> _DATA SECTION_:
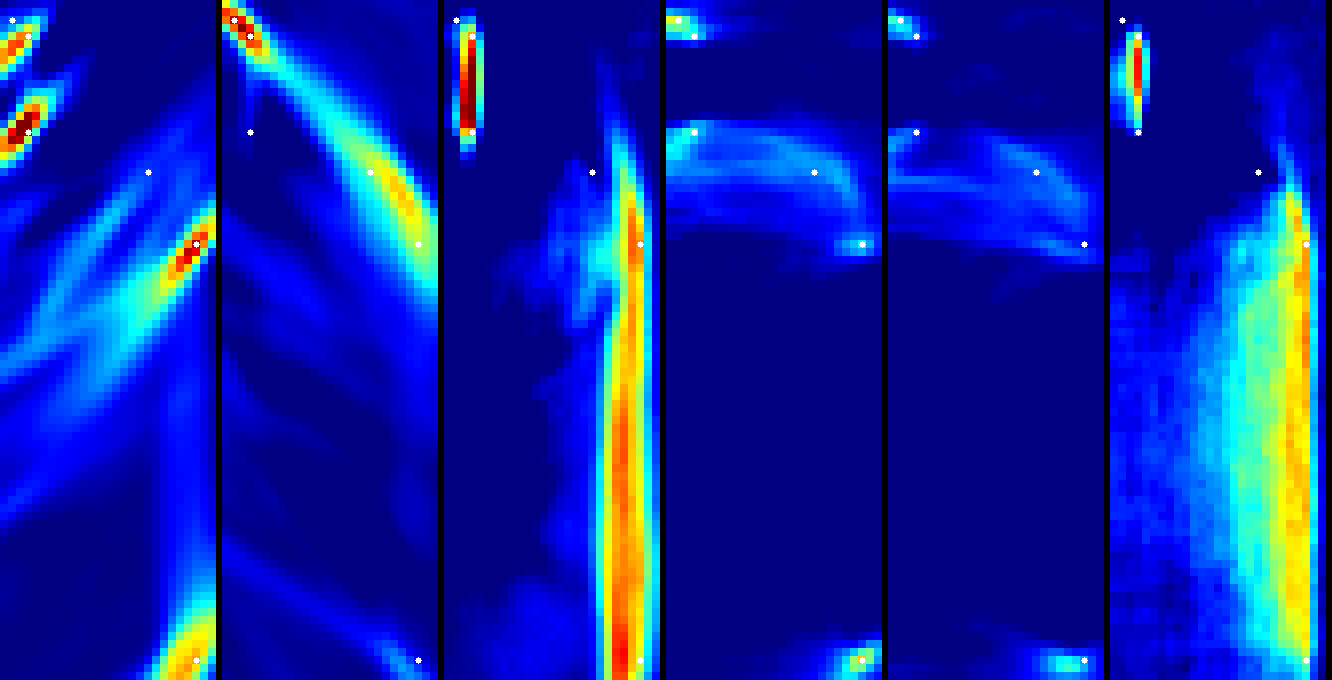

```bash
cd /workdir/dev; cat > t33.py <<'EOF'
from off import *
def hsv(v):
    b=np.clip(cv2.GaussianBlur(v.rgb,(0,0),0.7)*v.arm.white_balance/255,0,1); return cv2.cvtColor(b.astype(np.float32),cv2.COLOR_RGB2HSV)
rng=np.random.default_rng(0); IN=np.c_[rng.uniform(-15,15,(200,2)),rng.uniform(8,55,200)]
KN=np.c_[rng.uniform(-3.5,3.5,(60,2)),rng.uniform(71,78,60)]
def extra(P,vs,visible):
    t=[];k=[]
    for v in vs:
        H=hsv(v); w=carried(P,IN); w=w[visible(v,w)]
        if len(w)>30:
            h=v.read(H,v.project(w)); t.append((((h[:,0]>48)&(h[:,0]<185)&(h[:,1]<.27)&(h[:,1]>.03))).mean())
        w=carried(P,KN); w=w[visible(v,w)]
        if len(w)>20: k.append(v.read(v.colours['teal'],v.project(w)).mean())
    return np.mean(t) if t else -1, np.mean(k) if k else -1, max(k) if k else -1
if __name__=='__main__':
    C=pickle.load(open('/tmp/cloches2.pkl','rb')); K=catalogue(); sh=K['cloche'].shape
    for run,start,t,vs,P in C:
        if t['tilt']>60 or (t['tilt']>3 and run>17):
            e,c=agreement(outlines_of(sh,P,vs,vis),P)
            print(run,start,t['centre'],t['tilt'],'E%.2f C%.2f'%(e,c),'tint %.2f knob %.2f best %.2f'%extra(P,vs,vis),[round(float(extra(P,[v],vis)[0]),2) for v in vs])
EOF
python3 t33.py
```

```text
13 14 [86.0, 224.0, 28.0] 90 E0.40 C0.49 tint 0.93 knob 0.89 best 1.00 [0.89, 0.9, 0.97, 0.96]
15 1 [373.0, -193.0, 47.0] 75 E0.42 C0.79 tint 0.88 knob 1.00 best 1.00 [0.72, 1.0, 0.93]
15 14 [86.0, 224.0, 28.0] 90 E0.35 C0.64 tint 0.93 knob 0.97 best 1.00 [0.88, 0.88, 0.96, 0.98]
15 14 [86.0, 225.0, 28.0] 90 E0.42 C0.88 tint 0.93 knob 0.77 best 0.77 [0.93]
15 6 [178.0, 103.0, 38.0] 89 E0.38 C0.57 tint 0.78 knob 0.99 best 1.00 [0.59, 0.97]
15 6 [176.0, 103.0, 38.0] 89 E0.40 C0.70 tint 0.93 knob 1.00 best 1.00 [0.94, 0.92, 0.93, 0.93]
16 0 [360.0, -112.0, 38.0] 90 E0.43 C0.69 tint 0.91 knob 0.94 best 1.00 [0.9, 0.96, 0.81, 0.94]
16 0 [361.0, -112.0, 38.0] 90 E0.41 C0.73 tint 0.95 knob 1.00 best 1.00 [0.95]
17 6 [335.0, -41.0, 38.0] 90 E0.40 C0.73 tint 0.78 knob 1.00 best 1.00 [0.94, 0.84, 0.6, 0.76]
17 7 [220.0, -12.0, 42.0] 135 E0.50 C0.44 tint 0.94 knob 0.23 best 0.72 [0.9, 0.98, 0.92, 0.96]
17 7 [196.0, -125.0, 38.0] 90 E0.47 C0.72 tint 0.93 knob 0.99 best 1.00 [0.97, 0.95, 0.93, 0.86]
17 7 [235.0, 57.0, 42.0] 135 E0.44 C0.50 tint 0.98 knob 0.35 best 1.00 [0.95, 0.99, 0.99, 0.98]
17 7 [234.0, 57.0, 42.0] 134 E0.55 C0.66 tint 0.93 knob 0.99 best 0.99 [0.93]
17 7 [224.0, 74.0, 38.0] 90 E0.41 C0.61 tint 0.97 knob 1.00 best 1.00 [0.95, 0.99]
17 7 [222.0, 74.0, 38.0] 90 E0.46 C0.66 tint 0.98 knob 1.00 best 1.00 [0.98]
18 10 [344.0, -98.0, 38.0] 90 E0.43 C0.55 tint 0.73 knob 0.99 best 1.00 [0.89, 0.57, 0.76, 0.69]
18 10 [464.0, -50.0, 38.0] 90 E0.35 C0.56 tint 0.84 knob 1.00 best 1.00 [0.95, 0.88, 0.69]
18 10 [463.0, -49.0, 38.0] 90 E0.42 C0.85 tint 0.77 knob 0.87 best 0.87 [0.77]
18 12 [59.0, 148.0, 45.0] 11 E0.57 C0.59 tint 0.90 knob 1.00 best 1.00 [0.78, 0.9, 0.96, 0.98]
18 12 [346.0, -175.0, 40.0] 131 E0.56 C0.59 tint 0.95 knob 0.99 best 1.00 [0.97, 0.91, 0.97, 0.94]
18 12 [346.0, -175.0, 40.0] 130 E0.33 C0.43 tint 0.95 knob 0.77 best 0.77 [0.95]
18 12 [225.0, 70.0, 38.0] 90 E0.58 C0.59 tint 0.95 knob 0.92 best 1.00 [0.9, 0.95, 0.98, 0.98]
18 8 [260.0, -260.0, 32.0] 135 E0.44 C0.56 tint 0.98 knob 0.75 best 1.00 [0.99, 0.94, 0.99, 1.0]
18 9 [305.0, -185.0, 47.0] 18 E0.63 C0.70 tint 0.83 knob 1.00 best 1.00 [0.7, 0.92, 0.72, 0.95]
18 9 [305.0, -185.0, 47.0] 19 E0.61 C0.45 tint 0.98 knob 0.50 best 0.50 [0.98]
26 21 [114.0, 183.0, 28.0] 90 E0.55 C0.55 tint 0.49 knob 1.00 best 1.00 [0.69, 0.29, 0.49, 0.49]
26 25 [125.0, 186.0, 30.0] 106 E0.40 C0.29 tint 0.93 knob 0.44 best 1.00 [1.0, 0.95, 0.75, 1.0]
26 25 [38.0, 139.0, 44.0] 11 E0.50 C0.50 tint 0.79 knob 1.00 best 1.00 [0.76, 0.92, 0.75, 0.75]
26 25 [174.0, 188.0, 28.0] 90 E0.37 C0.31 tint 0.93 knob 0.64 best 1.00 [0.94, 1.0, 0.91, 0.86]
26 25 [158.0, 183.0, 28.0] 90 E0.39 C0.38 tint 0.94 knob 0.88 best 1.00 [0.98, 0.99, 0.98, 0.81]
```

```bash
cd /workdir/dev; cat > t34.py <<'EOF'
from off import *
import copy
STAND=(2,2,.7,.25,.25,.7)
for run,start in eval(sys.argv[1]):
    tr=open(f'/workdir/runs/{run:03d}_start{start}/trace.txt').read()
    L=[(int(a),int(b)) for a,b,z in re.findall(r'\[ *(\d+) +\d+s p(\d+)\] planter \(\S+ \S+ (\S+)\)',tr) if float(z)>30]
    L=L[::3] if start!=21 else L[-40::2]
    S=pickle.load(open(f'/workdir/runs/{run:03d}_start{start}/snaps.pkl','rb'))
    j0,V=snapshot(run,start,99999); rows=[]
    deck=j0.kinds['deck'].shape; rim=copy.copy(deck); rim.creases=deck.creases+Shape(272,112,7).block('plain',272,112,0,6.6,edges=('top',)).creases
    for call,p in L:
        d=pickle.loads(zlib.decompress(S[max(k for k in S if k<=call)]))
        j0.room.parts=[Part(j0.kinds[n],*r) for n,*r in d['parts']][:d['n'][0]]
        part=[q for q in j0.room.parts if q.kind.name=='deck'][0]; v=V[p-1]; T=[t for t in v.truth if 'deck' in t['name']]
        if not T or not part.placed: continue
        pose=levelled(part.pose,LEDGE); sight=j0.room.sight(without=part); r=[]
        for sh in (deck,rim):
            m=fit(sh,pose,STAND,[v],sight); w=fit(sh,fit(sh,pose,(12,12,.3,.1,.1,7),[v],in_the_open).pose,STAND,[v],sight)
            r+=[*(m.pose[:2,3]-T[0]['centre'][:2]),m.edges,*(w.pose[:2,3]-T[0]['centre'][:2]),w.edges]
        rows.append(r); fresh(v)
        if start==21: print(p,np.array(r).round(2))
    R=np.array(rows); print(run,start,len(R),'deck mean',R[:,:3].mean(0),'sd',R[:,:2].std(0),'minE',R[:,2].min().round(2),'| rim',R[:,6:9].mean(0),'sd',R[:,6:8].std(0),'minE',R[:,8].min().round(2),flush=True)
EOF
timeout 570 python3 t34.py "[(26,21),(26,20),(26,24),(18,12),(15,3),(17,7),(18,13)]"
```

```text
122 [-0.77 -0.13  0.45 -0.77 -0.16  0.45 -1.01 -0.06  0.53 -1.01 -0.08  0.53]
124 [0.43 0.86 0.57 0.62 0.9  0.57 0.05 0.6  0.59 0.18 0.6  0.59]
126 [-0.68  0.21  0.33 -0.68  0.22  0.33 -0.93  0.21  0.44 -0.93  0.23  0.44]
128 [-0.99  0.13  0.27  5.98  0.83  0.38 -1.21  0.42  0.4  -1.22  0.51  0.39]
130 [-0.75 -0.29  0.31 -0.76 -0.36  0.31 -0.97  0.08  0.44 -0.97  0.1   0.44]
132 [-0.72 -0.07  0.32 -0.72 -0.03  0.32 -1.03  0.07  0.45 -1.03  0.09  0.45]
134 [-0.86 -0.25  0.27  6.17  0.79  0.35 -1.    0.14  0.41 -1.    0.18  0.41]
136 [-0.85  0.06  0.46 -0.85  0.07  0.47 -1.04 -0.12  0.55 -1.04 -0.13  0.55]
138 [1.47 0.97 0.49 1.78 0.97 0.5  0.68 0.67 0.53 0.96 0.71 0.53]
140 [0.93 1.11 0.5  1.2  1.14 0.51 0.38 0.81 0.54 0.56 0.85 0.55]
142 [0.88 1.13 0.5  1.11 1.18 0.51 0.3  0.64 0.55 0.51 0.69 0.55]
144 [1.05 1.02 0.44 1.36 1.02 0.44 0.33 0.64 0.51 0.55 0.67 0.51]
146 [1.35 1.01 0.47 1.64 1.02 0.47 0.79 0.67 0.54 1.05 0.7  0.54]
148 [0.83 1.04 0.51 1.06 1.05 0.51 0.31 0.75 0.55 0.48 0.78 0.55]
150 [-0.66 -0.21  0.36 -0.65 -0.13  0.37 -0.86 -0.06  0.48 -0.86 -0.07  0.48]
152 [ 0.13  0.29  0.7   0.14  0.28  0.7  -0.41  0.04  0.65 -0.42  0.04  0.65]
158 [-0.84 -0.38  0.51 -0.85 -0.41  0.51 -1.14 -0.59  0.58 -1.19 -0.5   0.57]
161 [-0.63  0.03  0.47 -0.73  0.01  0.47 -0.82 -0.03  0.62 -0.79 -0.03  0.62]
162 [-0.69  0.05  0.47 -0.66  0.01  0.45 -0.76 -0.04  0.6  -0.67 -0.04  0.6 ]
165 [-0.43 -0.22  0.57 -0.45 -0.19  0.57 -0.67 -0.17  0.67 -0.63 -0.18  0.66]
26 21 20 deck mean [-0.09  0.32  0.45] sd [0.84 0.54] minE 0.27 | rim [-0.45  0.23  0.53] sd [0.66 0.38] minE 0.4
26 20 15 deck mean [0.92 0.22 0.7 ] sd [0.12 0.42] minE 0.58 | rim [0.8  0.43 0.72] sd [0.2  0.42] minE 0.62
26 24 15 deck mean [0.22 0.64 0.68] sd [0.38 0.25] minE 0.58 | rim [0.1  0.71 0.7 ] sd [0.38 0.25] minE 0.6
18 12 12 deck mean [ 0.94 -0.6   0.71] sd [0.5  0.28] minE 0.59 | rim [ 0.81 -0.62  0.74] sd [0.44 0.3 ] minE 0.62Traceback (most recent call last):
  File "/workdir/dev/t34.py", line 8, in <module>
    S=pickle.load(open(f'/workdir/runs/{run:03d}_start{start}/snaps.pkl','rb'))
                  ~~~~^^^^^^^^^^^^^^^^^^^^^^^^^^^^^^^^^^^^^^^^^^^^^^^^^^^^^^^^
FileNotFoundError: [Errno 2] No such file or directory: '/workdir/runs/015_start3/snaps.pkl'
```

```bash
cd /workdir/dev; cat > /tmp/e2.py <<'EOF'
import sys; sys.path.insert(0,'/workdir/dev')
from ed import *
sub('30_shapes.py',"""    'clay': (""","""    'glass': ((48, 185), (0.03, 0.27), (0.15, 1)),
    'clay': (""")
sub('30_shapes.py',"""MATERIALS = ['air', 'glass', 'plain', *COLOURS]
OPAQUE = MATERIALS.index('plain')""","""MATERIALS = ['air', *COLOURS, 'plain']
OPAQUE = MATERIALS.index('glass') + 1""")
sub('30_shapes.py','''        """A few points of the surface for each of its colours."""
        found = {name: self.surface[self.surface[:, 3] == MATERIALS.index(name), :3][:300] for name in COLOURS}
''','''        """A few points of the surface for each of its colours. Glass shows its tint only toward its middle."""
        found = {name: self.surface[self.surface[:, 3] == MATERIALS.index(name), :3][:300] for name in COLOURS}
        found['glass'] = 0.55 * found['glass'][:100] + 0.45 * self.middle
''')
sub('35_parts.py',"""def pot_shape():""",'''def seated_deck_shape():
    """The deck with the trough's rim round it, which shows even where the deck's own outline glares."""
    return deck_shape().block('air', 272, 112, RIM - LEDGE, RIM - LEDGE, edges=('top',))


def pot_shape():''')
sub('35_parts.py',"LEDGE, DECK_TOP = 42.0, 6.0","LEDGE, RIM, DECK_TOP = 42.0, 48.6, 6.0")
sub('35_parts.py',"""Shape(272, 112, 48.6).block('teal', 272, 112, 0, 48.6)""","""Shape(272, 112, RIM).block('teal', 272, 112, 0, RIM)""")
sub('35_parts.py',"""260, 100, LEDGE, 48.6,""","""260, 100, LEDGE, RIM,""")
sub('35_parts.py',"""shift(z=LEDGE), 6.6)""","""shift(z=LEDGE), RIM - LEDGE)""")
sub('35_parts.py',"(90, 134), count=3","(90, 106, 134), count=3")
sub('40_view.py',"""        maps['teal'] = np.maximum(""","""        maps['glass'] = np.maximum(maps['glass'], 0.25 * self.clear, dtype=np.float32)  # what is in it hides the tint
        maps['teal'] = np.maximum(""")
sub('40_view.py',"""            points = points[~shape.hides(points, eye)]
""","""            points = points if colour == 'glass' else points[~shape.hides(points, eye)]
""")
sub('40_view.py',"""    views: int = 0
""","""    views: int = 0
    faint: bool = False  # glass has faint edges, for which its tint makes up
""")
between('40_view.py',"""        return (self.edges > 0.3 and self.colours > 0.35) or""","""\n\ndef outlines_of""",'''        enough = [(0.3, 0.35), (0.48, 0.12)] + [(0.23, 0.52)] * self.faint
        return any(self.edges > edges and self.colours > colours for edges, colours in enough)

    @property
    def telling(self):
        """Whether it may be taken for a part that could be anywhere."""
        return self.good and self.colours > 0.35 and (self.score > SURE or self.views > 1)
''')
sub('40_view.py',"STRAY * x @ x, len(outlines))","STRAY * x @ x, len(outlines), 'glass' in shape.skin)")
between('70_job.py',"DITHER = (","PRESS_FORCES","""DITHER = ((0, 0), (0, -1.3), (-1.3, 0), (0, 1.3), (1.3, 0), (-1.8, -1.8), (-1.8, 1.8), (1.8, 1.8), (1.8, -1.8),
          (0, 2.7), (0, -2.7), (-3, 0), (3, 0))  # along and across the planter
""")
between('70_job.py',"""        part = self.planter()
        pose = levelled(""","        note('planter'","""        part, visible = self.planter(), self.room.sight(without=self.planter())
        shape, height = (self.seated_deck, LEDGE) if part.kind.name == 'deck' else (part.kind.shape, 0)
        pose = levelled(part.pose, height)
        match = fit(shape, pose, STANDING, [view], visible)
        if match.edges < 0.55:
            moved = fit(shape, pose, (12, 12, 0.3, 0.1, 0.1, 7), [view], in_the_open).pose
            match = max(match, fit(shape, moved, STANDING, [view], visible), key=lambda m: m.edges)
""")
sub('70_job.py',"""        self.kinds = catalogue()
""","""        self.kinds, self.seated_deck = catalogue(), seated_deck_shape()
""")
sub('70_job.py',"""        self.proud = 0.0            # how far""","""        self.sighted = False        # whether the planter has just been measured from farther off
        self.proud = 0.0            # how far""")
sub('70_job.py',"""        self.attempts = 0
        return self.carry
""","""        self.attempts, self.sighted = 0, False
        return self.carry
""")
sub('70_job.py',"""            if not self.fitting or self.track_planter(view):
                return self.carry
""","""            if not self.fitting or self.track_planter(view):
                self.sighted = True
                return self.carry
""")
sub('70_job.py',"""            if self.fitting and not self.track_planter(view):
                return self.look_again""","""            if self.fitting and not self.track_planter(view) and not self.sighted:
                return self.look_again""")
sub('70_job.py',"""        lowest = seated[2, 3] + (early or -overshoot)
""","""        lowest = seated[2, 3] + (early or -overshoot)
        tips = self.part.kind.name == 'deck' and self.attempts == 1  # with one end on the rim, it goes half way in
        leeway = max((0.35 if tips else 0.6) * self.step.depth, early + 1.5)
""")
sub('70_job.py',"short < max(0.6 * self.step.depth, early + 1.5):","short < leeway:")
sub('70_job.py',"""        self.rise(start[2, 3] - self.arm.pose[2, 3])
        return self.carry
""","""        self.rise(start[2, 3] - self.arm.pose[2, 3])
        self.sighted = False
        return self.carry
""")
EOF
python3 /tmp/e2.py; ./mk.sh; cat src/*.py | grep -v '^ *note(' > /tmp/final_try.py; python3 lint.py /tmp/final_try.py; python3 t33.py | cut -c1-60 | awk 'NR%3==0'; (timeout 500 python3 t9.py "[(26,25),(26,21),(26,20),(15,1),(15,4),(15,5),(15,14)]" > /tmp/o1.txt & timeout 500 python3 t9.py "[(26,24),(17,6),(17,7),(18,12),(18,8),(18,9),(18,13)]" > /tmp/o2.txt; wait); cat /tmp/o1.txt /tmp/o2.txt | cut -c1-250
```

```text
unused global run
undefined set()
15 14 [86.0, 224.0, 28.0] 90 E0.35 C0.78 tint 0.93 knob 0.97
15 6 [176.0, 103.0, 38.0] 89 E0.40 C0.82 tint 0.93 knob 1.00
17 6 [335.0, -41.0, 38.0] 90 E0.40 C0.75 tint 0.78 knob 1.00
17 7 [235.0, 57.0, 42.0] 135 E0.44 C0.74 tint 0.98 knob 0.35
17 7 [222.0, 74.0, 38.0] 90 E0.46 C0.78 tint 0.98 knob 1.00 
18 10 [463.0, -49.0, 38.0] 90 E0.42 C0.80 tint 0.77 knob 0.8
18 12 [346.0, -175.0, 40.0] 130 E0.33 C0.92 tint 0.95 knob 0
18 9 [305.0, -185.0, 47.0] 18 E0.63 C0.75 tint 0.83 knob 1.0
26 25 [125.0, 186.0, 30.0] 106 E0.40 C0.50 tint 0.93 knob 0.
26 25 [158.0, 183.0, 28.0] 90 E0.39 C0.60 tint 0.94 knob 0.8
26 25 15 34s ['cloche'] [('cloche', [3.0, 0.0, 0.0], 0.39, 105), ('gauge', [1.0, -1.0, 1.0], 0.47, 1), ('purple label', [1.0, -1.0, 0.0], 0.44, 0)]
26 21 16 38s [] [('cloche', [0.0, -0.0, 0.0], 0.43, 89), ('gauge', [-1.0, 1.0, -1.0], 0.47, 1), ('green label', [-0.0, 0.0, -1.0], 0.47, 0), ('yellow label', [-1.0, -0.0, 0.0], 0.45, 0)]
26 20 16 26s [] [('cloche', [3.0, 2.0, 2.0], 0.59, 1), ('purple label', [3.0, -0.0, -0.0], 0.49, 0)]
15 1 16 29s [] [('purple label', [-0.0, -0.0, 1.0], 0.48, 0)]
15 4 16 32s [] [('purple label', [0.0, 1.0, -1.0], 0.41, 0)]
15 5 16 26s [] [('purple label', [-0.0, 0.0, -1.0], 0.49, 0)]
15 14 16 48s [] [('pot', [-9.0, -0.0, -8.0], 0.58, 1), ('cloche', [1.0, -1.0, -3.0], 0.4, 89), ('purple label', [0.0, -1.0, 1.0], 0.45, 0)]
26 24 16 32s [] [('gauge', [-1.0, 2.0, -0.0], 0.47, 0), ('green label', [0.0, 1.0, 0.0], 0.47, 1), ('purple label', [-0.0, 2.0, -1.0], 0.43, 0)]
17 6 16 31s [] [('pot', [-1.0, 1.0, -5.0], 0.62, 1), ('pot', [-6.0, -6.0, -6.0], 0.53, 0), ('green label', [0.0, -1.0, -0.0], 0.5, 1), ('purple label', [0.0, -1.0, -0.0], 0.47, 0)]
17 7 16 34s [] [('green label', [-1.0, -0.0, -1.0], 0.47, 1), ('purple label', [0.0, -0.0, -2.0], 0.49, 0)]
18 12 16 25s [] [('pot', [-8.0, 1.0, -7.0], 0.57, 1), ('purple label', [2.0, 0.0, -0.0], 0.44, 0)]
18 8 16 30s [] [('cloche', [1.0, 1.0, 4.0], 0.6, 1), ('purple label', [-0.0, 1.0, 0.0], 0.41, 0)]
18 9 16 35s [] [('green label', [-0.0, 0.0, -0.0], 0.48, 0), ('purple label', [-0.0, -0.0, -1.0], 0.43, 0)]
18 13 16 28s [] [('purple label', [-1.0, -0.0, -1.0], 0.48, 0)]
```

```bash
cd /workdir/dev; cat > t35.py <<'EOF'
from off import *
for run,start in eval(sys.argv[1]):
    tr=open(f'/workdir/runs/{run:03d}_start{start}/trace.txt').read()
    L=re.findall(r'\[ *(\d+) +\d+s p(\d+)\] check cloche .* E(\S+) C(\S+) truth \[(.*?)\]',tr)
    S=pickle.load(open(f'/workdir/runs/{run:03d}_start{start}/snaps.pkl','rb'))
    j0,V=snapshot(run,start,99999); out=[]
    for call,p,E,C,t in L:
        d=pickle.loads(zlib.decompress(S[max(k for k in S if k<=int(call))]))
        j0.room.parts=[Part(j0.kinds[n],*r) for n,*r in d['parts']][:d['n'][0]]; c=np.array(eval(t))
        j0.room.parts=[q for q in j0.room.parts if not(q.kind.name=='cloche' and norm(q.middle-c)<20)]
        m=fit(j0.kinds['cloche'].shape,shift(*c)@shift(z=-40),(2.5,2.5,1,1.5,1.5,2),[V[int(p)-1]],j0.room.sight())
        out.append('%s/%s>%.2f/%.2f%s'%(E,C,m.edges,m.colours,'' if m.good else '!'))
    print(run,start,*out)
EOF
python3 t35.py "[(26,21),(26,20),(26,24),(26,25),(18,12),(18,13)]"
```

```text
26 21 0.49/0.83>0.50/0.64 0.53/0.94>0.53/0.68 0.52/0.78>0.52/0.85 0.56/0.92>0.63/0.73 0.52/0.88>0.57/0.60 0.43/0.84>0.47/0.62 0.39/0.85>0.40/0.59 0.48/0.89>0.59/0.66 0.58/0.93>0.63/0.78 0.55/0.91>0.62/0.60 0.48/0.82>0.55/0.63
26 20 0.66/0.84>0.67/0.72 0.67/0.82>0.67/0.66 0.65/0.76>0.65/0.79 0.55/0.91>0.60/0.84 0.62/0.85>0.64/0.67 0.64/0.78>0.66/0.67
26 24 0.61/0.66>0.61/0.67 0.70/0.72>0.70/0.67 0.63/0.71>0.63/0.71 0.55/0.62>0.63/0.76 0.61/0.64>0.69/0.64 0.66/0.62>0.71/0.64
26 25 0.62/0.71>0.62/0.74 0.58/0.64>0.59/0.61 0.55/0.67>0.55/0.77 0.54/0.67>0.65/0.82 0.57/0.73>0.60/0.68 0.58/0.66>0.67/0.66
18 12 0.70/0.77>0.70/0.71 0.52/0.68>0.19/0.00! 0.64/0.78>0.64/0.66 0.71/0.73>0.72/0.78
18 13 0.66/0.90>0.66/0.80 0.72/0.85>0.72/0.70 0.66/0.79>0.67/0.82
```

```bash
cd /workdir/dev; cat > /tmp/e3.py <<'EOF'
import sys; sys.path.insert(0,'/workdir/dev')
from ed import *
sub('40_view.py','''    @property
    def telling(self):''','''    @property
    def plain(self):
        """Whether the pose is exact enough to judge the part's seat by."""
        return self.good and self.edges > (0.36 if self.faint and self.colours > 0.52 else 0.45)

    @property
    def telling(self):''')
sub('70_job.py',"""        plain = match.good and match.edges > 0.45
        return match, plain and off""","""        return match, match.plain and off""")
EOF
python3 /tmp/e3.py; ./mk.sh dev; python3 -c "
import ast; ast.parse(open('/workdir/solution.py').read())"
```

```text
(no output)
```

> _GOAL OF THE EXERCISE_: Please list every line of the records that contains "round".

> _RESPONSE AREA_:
            print(run,start,t['centre'],t['tilt'],'E%.2f C%.2f'%(e,c),'tint %.2f knob %.2f best %.2f'%extra(P,vs,vis),[round(float(extra(P,[v],vis)[0]),2) for v in vs])
        if start==21: print(p,np.array(r).round(2))
    R=np.array(rows); print(run,start,len(R),'deck mean',R[:,:3].mean(0),'sd',R[:,:2].std(0),'minE',R[:,2].min().round(2),'| rim',R[:,6:9].mean(0),'sd',R[:,6:8].std(0),'minE',R[:,8].min().round(2),flush=True)
    """The deck with the trough's rim round it, which shows even where the deck's own outline glares."""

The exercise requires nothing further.